Димка с Колькой лежали на сене. Отец шел впереди и рассказывал, как он напугался, когда услыхал Димкин крик:
— Орет где-то! А выйду на луг: ничего не видать. Сел к удочкам — опять крик. Хорошо хоть, круги на воде заметил да и вовремя из западни его вытащил. Не успей — было бы худо!
Дед Лукьян плелся по обочине мягкой луговой дороги, рядом с дедом Семеном, и вздыхал:
— Не к добру, ой, не к добру та волосатая звезда! Пролетела она неслышно, а сколь нам хлопот: почтмейстера с Димкой в один день могли потерять!
— Да хватит тебе, вещун! — огрызнулся дед Семен и причмокнул: — Но, Красавчик! Вперед, милай!..
На улице было жарко и ветрено. И Димка пускал мыльные пузыри на кухне. Они вылетали из соломинки, как пули, как ядра. Сережка был в диком восторге: прыгал, дул на них, хватал руками. И пузыри лопались с легким щелчком, как стручки акации, когда подоспело им время разбрасывать семена. Иногда пузыри попадали в яркую полосу света и отдавали сиреневым блеском. И в них, как в зеркальце, виднелись стекла в окне, и переплеты рам, и полыхающий золотыми бликами самовар на конике, и веселые, словно раздутые вширь, рожицы двух шалунов.

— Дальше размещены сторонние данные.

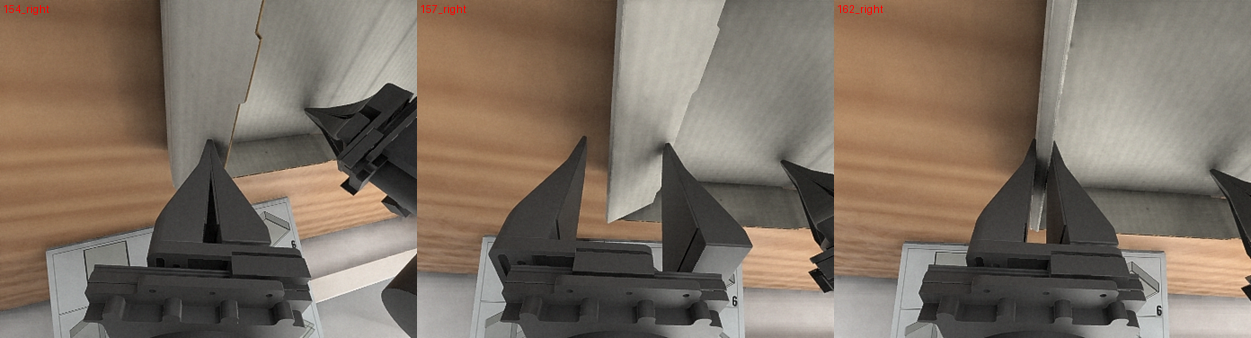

В доме никого не было. Да и все село будто вымерло: люди жали хлеб. Только древние старухи хлопотали в избах: сушили на штакетнике стоптанные валенки, глиняные горшки; да всякие несмышленые ползунки резвились на крыльце или копались в горячей дорожной пыли, как цыплята. А ветер подхватывал пыль, ловко закручивал ее воронкой и далеко уносил прочь вместе со щепками, с былинками сена, с сухим куриным пометом и всякой другой дрянью.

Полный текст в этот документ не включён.